The executive clemency under it is extended upon the conditions named in it, and he accepts it upon those conditions. One of these is that the governor may withdraw his grace in a certain contingency, and another is that the governor shall himself determine when that contingency has arisen. It is as if the convict, with full competency to bind himself in the premises, had expressly contracted and agreed, that, whenever the governor should conclude that he had violated the conditions of his parole, an executive order for his arrest and remandment to prison should at once issue, and be conclusive upon him.
The status of our case law on the matter under consideration may be summed up in the following propositions:
1. The grant of pardon and the determination of the terms and conditions of a conditional pardon are purely executive acts which are not subject to judicial scrutiny.
2. The determination of the occurrence of a breach of a condition of a pardon, and the proper consequences of such breach, may be either a purely executive act, not subject to judicial scrutiny under Section 64 (i) of the Revised Administrative Code; or it may be a judicial act consisting of trial for and conviction of violation of a conditional pardon under Article 159 of the Revised Penal Code. Where the President opts to proceed under Section 64 (i) of the Revised Administrative Code, no judicial pronouncement of guilt of a subsequent crime is necessary, much less conviction therefor by final judgment of a court, in order that a convict may be recommended for the violation of his conditional pardon.
Because due process is not semper et ubique judicial process, and because the conditionally pardoned convict had already been accorded judicial due process in his trial and conviction for the offense for which he was conditionally pardoned, Section 64 (i) of the Revised Administrative Code is not afflicted with a constitutional vice.
The Court however noted that Torres must still be convicted by final judgment of the crimes with which he was charged before the criminal penalty can be imposed upon him.

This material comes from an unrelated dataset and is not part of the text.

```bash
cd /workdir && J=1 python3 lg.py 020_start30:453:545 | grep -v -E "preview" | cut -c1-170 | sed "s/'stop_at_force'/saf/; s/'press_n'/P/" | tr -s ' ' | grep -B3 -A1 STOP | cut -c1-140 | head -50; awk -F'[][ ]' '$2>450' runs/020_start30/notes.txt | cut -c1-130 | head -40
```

Succinctly put, in proceeding against a convict who has been conditionally pardoned and who is alleged to have breached the conditions of his pardon, the Executive Department has two options: (i) to proceed against him under Section 64 (i) of the Revised Administrative Code; or (ii) to proceed against him under Article 159 of the Revised Penal Code which imposes the penalty of prision correccional, minimum period, upon a convict who “having been granted conditional pardon by the Chief Executive, shall violate any of the conditions of such pardon.” Here, the President has chosen to proceed against the petitioner under Section 64 (i) of the Revised Administrative Code. That choice is an exercise of the President’s executive prerogative and is not subject to judicial scrutiny.
Judgment: Petition dismissed. The decision to take back the pardon is valid.

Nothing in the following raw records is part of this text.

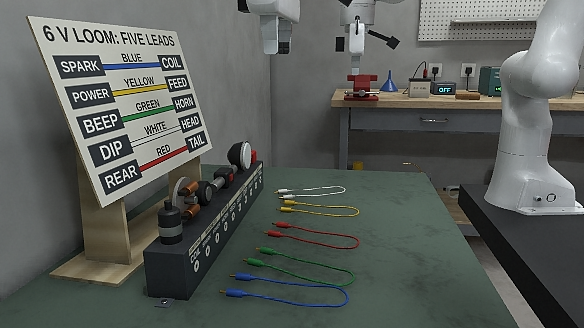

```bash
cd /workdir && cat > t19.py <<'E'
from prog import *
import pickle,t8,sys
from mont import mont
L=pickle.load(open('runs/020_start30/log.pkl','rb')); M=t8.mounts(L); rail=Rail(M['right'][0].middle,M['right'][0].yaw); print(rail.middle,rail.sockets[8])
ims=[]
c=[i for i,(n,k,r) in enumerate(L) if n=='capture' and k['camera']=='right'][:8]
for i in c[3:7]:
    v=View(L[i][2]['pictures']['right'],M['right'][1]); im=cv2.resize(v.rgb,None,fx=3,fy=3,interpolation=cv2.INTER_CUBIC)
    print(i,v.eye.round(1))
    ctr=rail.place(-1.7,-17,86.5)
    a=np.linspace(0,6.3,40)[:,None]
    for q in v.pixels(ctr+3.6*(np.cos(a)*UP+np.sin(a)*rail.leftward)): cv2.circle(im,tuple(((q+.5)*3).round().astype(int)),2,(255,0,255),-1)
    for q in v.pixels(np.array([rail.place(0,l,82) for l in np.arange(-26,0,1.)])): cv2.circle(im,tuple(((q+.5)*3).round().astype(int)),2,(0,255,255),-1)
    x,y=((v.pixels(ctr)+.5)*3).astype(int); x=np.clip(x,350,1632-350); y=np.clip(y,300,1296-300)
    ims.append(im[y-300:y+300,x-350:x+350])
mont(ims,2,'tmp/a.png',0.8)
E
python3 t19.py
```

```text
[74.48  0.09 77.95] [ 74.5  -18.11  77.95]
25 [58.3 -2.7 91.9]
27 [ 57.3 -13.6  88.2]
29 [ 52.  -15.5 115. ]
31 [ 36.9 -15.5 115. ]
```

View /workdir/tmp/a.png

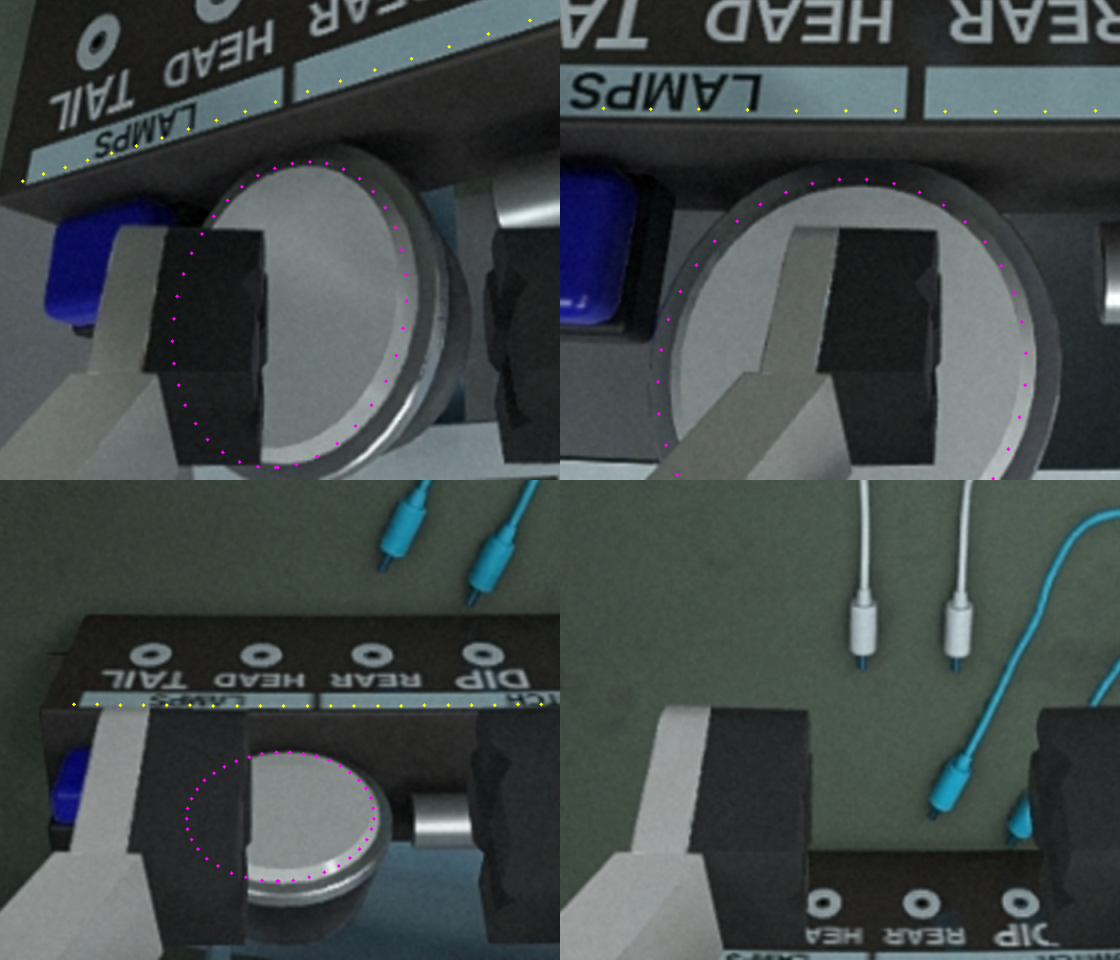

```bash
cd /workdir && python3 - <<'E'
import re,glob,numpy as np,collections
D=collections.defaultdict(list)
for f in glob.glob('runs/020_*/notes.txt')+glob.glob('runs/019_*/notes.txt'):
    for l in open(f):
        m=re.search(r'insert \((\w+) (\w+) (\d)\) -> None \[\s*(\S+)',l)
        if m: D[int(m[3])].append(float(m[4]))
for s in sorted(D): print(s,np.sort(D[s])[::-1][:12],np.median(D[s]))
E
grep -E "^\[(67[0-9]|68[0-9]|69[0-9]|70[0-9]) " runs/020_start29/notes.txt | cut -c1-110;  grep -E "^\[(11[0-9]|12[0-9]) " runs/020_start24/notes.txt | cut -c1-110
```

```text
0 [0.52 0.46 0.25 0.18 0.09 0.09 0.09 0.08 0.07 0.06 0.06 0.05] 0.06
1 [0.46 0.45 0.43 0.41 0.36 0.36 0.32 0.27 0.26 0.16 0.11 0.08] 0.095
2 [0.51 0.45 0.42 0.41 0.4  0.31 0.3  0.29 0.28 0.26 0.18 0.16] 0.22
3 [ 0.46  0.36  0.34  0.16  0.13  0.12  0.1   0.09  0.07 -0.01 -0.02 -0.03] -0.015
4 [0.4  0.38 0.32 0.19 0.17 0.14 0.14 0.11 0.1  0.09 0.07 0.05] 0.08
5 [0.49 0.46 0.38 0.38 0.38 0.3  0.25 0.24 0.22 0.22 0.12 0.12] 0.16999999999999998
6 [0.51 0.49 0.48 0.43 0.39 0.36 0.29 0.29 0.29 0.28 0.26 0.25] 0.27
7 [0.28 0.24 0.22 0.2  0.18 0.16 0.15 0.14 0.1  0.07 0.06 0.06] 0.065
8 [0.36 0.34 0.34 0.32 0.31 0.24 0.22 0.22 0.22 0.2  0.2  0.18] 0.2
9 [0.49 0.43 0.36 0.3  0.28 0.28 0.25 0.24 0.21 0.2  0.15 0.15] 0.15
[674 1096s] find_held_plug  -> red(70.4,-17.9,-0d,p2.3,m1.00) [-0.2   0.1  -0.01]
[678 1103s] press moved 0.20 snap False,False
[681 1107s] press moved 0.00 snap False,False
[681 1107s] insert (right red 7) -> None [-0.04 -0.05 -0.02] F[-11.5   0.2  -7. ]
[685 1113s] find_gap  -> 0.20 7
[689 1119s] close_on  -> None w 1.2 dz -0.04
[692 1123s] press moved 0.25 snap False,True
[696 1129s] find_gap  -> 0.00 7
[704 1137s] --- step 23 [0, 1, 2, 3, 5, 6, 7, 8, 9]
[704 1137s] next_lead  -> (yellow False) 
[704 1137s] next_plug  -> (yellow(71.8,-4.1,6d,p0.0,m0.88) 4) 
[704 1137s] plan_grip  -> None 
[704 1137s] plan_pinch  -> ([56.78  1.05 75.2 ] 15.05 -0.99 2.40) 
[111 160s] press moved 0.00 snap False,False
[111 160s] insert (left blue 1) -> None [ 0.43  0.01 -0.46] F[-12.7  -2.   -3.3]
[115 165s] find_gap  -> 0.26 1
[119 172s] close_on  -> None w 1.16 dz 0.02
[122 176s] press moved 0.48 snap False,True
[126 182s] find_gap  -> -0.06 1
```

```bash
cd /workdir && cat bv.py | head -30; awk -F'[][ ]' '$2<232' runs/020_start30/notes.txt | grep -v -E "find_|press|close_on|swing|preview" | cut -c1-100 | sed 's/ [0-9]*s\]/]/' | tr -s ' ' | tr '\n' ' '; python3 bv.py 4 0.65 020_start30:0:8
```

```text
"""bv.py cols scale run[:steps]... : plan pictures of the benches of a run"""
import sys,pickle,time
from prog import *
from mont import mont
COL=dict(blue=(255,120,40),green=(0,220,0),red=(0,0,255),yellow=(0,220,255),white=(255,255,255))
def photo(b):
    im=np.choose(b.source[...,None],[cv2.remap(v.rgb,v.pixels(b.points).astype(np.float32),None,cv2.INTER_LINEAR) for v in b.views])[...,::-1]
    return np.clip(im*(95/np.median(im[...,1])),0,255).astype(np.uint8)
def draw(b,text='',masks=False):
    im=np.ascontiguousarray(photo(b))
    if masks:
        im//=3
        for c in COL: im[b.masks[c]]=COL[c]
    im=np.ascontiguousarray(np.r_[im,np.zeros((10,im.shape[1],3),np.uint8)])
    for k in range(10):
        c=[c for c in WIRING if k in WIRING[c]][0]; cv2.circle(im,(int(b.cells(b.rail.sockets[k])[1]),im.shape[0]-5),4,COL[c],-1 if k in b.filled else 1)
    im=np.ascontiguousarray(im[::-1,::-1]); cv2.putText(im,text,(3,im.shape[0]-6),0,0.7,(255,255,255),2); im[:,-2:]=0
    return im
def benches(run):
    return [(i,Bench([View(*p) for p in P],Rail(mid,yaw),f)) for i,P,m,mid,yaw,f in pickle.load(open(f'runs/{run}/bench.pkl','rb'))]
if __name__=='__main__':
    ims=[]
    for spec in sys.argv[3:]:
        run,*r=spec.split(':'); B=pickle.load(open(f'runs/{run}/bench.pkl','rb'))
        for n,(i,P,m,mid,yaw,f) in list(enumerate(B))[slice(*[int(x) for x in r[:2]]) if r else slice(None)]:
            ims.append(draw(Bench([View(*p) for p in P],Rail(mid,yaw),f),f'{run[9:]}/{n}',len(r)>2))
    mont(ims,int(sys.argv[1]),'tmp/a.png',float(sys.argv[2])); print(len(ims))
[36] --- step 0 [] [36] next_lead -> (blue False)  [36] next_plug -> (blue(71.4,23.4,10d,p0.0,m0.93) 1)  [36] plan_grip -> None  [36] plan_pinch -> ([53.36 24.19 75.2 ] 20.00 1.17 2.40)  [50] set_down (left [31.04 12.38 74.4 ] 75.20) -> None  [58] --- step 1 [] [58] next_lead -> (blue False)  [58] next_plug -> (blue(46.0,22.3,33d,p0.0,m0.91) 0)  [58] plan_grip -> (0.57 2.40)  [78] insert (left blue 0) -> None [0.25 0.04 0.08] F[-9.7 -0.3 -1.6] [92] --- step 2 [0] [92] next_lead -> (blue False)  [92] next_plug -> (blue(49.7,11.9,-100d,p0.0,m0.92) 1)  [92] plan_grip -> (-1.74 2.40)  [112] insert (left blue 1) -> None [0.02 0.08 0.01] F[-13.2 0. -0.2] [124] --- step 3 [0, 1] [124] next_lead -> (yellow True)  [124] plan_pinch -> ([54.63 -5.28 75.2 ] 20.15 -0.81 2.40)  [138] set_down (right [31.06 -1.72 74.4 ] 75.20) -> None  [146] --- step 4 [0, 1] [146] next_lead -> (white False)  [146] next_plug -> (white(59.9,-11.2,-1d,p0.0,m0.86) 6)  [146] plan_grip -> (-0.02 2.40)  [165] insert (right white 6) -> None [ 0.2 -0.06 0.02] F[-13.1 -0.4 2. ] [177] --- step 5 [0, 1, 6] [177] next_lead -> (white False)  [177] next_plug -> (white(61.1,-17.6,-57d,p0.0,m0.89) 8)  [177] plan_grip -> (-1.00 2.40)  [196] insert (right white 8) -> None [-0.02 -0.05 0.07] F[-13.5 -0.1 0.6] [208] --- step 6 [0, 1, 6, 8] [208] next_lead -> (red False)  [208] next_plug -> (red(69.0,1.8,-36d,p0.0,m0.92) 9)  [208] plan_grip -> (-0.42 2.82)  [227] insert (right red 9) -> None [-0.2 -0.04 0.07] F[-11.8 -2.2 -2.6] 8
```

** Sec 64 (i) of the Revised Administrative Code: To grant to convicted persons reprieves or pardons, either plenary or partial, conditional, or unconditional; to suspend sentences without pardon, remit fines, and order the discharge of any convicted person upon parole, subject to such conditions as he may impose; and to authorize the arrest and reincarceration of any such person who, in his judgment, shall fail to comply with the condition, or conditions of his pardon, parole, or suspension of sentence.

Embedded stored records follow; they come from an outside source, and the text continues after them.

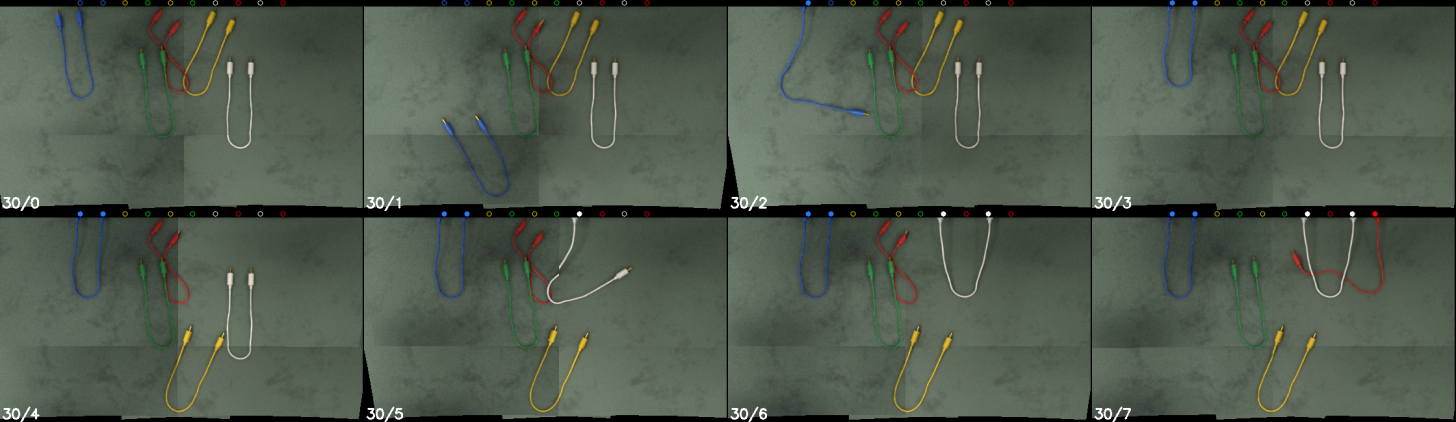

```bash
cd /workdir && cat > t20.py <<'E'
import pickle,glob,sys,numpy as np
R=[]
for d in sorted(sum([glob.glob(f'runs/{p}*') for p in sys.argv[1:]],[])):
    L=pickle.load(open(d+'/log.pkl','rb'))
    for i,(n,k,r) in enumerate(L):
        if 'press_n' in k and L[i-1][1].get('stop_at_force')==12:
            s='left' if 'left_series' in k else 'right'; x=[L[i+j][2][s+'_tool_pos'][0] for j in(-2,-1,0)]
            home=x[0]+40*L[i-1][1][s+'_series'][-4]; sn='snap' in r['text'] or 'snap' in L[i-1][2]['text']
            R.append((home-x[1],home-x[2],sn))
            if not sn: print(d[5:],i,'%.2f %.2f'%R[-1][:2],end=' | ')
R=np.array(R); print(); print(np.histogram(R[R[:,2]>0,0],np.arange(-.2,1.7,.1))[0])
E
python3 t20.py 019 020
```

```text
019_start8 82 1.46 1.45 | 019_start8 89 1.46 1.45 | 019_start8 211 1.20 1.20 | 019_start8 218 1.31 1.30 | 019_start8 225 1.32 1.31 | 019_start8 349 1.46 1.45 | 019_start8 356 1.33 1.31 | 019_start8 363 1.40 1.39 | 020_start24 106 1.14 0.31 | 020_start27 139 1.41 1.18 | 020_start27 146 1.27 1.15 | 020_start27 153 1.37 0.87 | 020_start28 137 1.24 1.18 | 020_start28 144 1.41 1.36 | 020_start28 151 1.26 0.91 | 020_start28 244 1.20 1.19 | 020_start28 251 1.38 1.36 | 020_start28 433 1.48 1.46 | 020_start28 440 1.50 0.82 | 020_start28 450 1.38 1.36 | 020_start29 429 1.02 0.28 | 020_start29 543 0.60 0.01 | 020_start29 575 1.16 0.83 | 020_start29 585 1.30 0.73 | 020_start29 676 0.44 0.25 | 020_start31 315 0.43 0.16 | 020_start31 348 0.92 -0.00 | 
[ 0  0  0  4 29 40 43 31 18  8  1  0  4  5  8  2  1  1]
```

ART. 159, RPC. Other Cases of Evasion of Service of Sentence. The penalty of prision correccional in its minimum period shall be imposed upon the convict who, having been granted conditional pardon by the Chief Executive, shall violate any of the conditions of such pardon. However, if the penalty remitted by the granting of such pardon be higher than six years, the convict shall then suffer the unexpired portion of his original sentence.